Figure 2, the scale bars are not the same.

Yes, the scale bars are not the same because the pictures indicate different enlargement. But, as indicated in the Figure legend, all the scale bars are equal to 50 µm.

 

In addition, please add the terms "female" or "male" at the top of the images. You can do it for other figures, too.

Thank you for the good suggestion: we have added the terms in both Figure 1 and 2.

 

Write the p values in the results.

Thank you for the right indication: we now have added all the p-values, at lines 359-364-386-401-404-420-422-425-427 and 429.

 

Check the scale bars in all figures.

As indicated above. We checked all the scale bars. Thank you for the indication.

 

It would be better to show the changes after treatment using a graph.
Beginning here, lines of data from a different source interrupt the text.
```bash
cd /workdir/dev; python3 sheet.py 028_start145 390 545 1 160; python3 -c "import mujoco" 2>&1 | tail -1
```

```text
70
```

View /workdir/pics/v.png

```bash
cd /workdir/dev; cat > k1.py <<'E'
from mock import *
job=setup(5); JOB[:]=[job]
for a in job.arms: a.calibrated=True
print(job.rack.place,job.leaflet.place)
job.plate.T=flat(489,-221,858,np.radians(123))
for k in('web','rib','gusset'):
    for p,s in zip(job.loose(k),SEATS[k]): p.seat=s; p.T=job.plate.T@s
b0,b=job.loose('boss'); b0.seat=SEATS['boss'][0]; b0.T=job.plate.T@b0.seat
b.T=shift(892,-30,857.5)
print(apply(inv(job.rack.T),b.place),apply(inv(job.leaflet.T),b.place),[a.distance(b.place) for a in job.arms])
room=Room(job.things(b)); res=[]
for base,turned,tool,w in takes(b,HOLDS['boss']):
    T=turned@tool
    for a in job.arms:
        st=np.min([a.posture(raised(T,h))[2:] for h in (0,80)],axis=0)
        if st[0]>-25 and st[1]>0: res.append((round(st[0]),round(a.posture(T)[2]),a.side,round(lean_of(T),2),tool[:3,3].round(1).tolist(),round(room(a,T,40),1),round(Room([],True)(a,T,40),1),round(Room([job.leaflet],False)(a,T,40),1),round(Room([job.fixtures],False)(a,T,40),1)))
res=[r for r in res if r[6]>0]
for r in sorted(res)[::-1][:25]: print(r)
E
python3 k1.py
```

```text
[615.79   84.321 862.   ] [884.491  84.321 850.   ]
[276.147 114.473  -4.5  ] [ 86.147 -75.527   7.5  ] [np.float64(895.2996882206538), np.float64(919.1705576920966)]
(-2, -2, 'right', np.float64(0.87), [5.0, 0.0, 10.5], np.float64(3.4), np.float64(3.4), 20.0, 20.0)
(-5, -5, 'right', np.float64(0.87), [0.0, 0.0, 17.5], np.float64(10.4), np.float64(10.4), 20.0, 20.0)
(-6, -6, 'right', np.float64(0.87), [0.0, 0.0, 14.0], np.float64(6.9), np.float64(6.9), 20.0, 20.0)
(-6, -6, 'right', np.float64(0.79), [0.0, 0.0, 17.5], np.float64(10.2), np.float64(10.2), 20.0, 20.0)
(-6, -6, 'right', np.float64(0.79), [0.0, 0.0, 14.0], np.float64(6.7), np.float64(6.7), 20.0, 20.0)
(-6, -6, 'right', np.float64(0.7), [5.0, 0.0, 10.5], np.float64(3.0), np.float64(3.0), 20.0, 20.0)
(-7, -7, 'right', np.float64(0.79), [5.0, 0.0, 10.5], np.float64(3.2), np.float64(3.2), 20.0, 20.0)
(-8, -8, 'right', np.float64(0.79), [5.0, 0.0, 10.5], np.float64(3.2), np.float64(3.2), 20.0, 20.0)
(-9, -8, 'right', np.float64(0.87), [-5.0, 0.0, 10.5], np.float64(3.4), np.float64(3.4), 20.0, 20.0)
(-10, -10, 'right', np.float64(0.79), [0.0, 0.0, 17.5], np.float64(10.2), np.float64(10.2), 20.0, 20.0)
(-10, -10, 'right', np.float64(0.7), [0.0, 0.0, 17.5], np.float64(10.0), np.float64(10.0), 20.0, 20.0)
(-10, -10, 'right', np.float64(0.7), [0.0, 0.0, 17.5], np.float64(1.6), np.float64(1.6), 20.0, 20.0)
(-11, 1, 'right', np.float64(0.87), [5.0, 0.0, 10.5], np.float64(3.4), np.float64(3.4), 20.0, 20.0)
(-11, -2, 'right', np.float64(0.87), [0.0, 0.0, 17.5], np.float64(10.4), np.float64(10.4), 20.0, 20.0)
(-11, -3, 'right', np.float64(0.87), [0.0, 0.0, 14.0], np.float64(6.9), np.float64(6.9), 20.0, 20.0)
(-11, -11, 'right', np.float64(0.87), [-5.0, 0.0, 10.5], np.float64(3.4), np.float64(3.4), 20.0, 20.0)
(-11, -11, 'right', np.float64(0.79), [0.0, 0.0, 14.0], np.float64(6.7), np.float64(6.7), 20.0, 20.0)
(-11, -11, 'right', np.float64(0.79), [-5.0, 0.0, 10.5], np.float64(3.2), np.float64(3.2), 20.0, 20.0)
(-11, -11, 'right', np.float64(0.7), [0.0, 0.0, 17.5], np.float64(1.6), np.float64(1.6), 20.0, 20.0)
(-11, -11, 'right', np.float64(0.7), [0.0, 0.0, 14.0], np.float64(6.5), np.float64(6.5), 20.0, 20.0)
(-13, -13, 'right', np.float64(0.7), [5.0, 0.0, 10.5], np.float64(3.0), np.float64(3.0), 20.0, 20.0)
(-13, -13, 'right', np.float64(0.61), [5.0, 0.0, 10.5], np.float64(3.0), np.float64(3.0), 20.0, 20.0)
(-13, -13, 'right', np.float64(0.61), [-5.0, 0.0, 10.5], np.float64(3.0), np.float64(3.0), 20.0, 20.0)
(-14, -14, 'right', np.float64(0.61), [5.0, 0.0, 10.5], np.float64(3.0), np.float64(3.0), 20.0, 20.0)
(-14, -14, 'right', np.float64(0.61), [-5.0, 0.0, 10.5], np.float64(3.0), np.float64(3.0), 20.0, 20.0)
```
We have already prepared graphs illustrating the changes after treatment for both Collagen I and Collagen III (Figure 5). Regarding total collagen, although testosterone appears to have a relevant effect compared to the control, no clear dose-dependent differences were observed. For this reason, we have only reported the data in the table (Table 2).

 

Did you check all concentration in both female and male groups? This can help you reach better conclusions.

Yes, we did it. We checked all concentrations in both female and male groups to ensure a comprehensive analysis and to support more robust conclusions. Thank you for the comment, we have added this point in the Materials and Methods (Line 287) and in the Discussion. (Lines 463-467).